Improved Information Architecture
Principal UX Designer at Capital One
The Problem
The signal came from a single usability session with eye tracking. A customer trying to find the account settings feature gave up after a full minute of searching, and it became that this wasn't a one-off. The information architecture itself was working against customers, particularly those who held products across multiple lines of business.
The deeper issue was structural. Consumer Bank, Consumer Card, and Auto had been designed in parallel, with each team optimizing for its own customer in isolation. Customers who held products across more than one line, which was a meaningful and growing segment, were navigating an experience that hadn’t been designed for them.
The Approach
I led the Consumer Bank IA research effort and built it as a cross-team initiative.
Multiple navigation models, tested head-to-head. Rather than iterating on the existing IA, I developed a set of alternative navigation models with different organizing logics. I ran a series of tree tests in Optimal Workshop with existing Consumer Bank customers, then benchmarked each model against the current navigation as a control. The tree-test format meant we could measure findability and task completion at scale, without the visual design influencing results.
Cross-team partnership with Card and Auto. I worked directly with UX designers and researchers in Consumer Card and Auto teams to design navigation models that worked for customers holding products across multiple lines, not just within one. Each team had context the others didn't, about customer behavior, account structure, and product-specific constraints, and pulling that into a shared IA was the only way the result was going to hold up across journeys.

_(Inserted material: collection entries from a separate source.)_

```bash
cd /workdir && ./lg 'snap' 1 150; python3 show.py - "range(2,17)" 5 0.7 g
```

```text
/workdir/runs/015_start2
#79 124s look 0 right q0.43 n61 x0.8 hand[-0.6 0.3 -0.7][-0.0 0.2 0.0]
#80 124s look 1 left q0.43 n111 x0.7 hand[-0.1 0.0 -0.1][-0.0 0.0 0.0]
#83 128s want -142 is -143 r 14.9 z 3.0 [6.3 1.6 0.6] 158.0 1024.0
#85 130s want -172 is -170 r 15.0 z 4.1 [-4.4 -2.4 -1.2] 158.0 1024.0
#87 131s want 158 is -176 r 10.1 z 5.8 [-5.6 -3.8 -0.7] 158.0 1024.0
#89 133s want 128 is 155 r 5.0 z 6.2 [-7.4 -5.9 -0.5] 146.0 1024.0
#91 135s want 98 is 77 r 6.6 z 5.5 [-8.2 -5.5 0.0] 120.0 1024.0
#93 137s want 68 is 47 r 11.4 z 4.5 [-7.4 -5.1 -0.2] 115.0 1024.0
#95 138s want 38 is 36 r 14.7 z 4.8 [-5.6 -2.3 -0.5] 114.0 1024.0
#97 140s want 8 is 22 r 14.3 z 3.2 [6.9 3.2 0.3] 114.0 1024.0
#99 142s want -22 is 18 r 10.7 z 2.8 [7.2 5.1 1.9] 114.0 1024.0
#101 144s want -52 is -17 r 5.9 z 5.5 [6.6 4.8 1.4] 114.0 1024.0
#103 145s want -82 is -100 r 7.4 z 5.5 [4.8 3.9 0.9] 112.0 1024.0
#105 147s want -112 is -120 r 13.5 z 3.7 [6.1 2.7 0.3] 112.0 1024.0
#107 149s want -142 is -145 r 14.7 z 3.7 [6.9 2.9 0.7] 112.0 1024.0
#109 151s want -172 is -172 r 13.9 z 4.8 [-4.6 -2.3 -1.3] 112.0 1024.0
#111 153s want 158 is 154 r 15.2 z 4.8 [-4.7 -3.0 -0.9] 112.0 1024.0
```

Findings translated into stakeholder-ready reports. Tree-test data is only as valuable as the decisions it changes. I built findings reports that gave stakeholders a clear read on which model performed best and why, so the recommendation could move into design and build without re-litigating the research.
The Impact
The winning navigation model significantly outperformed the existing structure on the metrics that mattered most:
98% task success rate on the recommended model, vs. 74% on the control. A 24-point lift in customers' ability to find what they were looking for.
Notably faster task completion times. Participants reached their destination meaningfully quicker on the new model, reducing the friction that had driven the original abandonment behavior.
A shared IA foundation across Consumer Bank, Card, and Auto. The cross-team partnership produced navigation logic that worked for multi-product customers, closing a gap that previous siloed work hadn't addressed.
What I Took Away
A few things from this project I bring to every role:
One usability session can surface a structural problem. The participant who abandoned the search wasn't an outlier, they were a signal. Treating individual moments of friction as data, not anecdote, is what made the case for the broader IA work.
Cross-team research outperforms cross-team alignment. Pulling Card and Auto into the research itself, not just looping them in at readout, produced a model that actually worked for shared customers. Alignment after the fact rarely does.
Test multiple models, not just one improvement. Comparing several navigation logics against the control made the recommendation defensible in a way that a single redesign never would have been.